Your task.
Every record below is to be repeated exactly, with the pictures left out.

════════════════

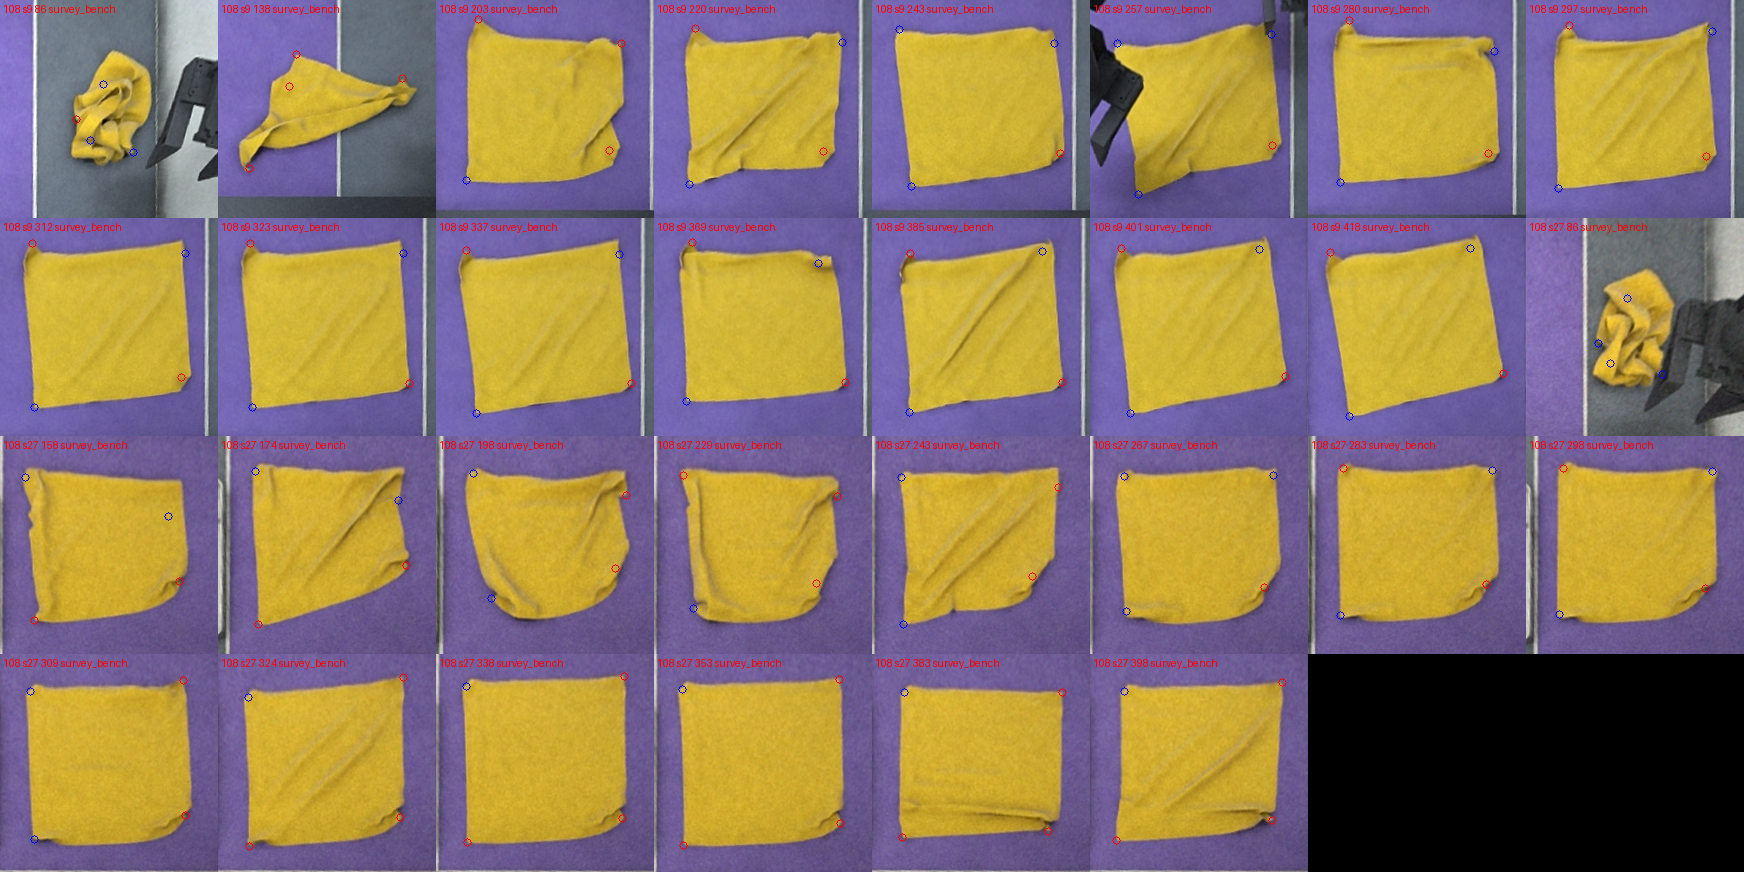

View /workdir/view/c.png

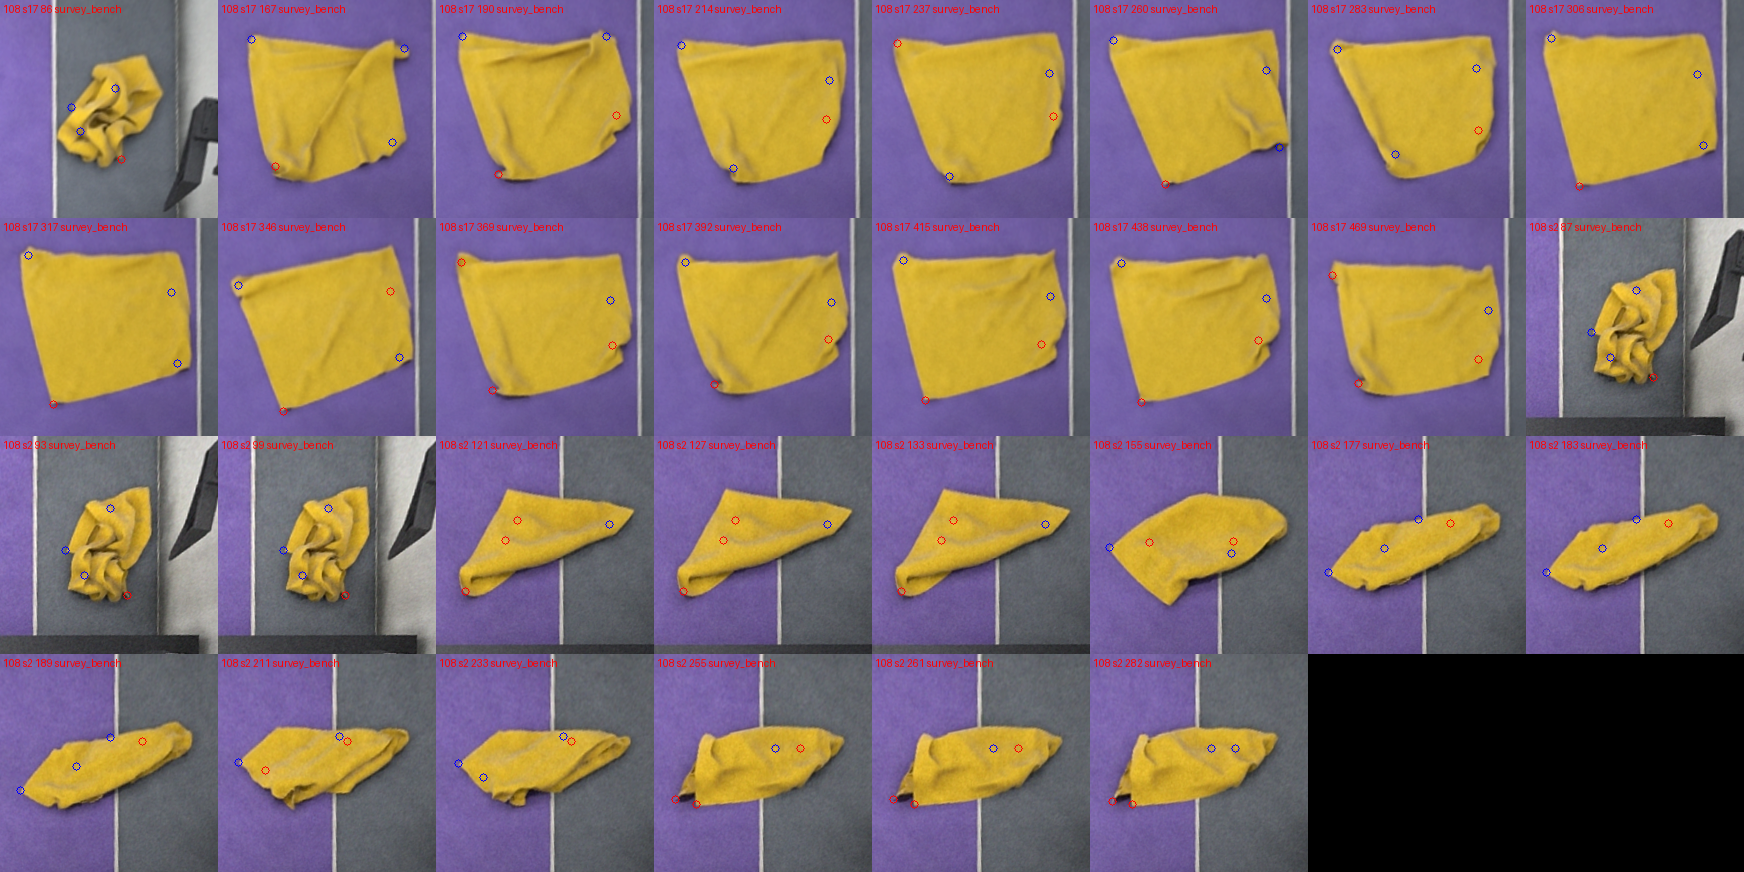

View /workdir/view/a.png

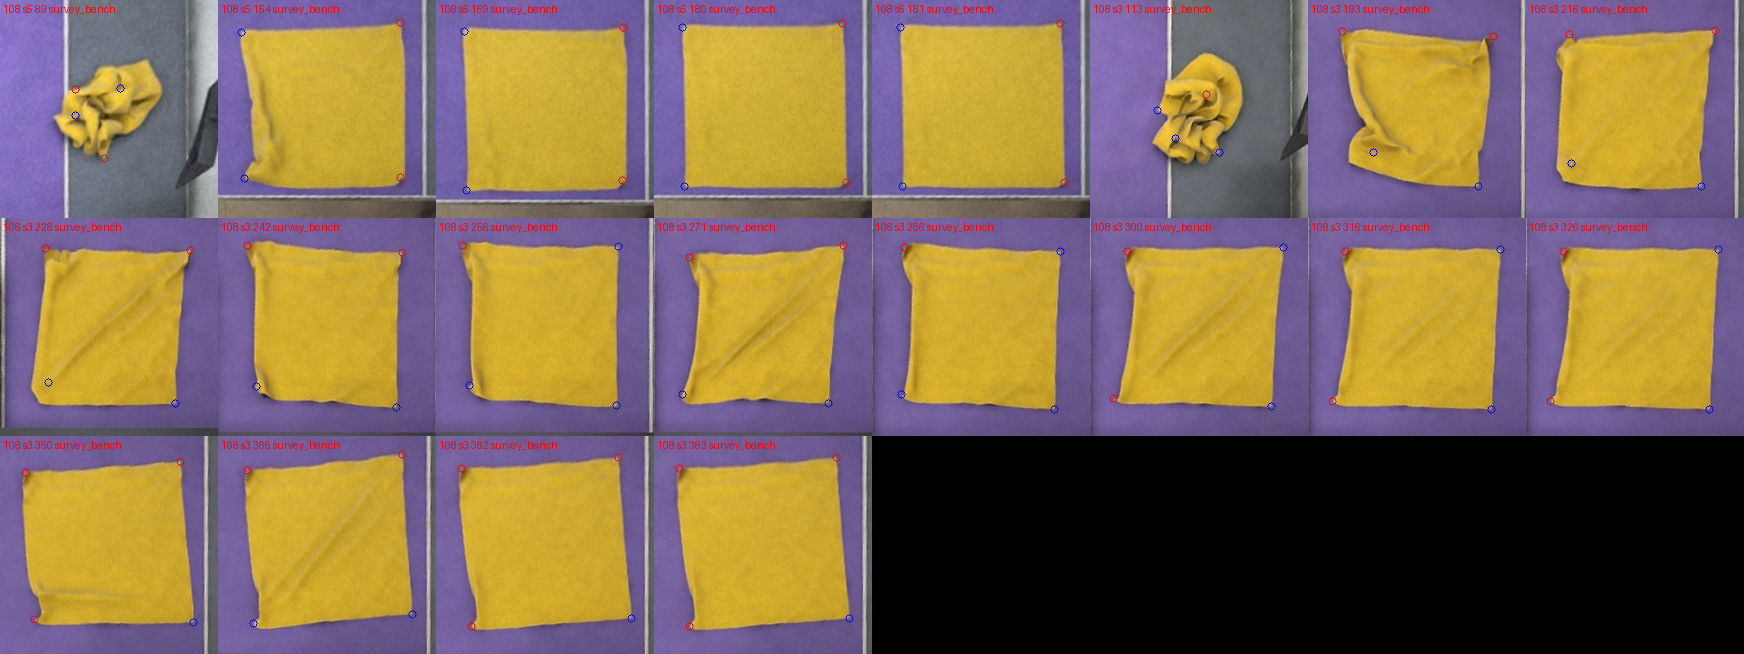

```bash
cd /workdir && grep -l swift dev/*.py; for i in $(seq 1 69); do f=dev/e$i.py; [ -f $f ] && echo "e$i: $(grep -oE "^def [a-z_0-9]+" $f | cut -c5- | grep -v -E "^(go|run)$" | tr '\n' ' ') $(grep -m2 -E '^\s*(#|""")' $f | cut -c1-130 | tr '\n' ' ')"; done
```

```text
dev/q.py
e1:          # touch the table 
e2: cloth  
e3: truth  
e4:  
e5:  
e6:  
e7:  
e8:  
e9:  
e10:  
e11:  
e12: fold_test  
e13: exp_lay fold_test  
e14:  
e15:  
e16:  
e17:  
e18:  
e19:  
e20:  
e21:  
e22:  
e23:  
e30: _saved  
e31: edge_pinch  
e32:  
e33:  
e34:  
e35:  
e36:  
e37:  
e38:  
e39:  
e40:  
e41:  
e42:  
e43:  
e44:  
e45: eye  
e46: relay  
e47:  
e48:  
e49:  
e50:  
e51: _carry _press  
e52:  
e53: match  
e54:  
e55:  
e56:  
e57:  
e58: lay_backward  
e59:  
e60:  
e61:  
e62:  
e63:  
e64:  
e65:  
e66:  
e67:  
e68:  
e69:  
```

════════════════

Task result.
View /workdir/view/c.png


View /workdir/view/a.png


```bash
cd /workdir && grep -l swift dev/*.py; for i in $(seq 1 69); do f=dev/e$i.py; [ -f $f ] && echo "e$i: $(grep -oE "^def [a-z_0-9]+" $f | cut -c5- | grep -v -E "^(go|run)$" | tr '\n' ' ') $(grep -m2 -E '^\s*(#|""")' $f | cut -c1-130 | tr '\n' ' ')"; done
```

```text
dev/q.py
e1:          # touch the table 
e2: cloth  
e3: truth  
e4:  
e5:  
e6:  
e7:  
e8:  
e9:  
e10:  
e11:  
e12: fold_test  
e13: exp_lay fold_test  
e14:  
e15:  
e16:  
e17:  
e18:  
e19:  
e20:  
e21:  
e22:  
e23:  
e30: _saved  
e31: edge_pinch  
e32:  
e33:  
e34:  
e35:  
e36:  
e37:  
e38:  
e39:  
e40:  
e41:  
e42:  
e43:  
e44:  
e45: eye  
e46: relay  
e47:  
e48:  
e49:  
e50:  
e51: _carry _press  
e52:  
e53: match  
e54:  
e55:  
e56:  
e57:  
e58: lay_backward  
e59:  
e60:  
e61:  
e62:  
e63:  
e64:  
e65:  
e66:  
e67:  
e68:  
e69:  
```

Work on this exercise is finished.